Sunday October 23 2016
Ancelotti: 'England? After Italy'

Carlo Ancelotti would be prepared to take the England job – but only after sitting on the Italy bench – and tips Antonio Conte to shine at Chelsea.

The Bayern Munich boss sat down with the Mail on Sunday to discuss his past, present and future.

“The reason why I was not the Manchester United manager (after Sir Alex Ferguson in 2013) was because I had spoken before with Real Madrid. And that was the only reason.

“Of course, Manchester United is a fantastic team and everyone wants to be a manager of Manchester United. But I already spoke with Real Madrid.”

Ancelotti was also first choice to replace Conte as Italy CT in 2014, but is still enjoying his club career.

“They ask me in Italy to come back for the national team. Usually I stay in one club for two years, like at Chelsea; in Paris, one year and a half; two years in Madrid.

“I would like to stay here a little bit more, a bit longer and then after that I have to choose England or Italy.”
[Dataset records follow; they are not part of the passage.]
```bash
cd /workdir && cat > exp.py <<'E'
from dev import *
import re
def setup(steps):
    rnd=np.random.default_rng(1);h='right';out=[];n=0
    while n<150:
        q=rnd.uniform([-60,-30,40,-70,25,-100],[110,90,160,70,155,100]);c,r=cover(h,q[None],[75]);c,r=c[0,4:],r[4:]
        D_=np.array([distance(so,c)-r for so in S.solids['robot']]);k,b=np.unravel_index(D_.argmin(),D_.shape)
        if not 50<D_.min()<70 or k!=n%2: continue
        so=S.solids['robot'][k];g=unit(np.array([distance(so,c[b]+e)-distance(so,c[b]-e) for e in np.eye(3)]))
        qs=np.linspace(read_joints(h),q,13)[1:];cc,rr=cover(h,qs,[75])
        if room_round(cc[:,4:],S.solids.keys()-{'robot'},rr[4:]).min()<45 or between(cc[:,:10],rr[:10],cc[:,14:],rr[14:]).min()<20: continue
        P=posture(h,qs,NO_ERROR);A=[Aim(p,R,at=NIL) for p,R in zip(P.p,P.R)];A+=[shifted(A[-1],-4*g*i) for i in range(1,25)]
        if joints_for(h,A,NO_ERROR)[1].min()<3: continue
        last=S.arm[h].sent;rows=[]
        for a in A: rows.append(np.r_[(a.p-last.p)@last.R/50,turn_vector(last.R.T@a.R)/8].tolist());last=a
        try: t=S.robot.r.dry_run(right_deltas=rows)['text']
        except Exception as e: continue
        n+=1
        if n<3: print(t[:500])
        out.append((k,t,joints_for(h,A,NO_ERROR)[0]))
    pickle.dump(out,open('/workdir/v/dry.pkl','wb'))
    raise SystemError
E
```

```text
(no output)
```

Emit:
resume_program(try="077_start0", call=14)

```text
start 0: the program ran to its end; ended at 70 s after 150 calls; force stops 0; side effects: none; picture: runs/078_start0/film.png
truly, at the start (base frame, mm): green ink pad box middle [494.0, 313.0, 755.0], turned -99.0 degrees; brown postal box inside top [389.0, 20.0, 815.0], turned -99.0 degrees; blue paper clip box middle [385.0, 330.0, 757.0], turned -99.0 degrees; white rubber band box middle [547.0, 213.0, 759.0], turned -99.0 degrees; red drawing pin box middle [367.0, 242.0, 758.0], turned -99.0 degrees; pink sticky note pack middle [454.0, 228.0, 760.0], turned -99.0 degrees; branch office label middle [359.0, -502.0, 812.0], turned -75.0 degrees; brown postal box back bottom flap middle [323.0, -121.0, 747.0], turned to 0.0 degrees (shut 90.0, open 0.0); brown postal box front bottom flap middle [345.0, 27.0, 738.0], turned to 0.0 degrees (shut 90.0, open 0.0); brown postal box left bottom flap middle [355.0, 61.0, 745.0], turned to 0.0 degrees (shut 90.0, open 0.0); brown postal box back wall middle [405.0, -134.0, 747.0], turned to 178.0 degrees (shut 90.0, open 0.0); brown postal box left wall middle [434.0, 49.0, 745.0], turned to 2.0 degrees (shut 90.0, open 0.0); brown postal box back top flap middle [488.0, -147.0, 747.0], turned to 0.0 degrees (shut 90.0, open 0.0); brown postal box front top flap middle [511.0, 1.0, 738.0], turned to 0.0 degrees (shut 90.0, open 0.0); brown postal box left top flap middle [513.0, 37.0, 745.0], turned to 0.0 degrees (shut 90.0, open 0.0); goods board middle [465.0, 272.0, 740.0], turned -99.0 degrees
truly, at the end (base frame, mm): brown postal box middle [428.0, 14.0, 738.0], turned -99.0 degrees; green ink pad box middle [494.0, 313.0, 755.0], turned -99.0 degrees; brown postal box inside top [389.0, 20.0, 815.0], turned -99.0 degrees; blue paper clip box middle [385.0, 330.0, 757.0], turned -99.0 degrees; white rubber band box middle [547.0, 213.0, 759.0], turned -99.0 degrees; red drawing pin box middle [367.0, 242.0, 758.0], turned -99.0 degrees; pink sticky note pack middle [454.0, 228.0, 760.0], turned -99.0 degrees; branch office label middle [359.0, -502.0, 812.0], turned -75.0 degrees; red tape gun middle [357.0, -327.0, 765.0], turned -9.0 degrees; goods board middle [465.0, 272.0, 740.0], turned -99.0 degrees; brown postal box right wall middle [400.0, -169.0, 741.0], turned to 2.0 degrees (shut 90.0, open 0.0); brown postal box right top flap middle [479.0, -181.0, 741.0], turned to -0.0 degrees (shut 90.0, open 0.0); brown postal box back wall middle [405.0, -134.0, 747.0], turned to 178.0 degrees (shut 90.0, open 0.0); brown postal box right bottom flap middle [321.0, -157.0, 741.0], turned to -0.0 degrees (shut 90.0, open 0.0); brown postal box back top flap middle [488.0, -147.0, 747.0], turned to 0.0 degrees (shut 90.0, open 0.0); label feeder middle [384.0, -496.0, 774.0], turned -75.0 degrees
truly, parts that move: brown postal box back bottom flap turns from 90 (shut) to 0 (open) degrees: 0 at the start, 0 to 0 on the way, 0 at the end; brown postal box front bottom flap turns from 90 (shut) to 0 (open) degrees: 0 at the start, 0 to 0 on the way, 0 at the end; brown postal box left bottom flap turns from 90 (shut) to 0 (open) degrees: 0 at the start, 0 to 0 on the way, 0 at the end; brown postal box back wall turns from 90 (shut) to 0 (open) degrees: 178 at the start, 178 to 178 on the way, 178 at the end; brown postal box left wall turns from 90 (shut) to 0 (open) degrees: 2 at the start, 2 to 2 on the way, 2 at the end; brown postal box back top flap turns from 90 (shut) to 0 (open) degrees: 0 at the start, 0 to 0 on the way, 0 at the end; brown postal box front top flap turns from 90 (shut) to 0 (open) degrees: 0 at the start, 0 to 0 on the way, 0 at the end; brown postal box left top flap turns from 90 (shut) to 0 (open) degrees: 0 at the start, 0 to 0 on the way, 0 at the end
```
Does that mean Ancelotti might one day consider coaching the England team?

“But (Gareth) Southgate… After that… Why not? But later. You ask me now. And before there is Italian national team.”

Today Conte’s Chelsea take on Jose Mourinho’s Manchester United in the Premier League.

“Conte was my captain at Juventus. He was so professional and I think he is the same as a manager. I don't know him really well as a manager, but I know his character and his personality and he is really focused on his job and I'm sure in the end he's going to do a good job at Chelsea.

“Can he be a success there? I think it depends what is the goal of the club. If the goal of the club is to win the Premier League, it will be difficult.

“But if the goal of the club is to build a new group, to build a new idea of football, to build a new strategy, I think that Conte has a lot of opportunity to do well at this club.

“Every manager needs time. But I don't think we have a lot of time.”

Ancelotti also spoke to the official Bayern Munich magazine about his time at Milan, when he bizarrely still lived in Parma and took an unusual approach to commuting.

“In 2004 I got a pilot’s licence. By car that journey would’ve taken me two hours, so I got the helicopter and it was only 40 minutes.

“It’s not easy to fly a helicopter. You must be able to evaluate your own capabilities very carefully, but it is a safe mode of transport.

“Since I left Italy, I haven’t flown any more. You have to renew your licence every six months and I never did.”

Milan’s training ground already has a helipad, as President Silvio Berlusconi is wont to arrive that way for team visits.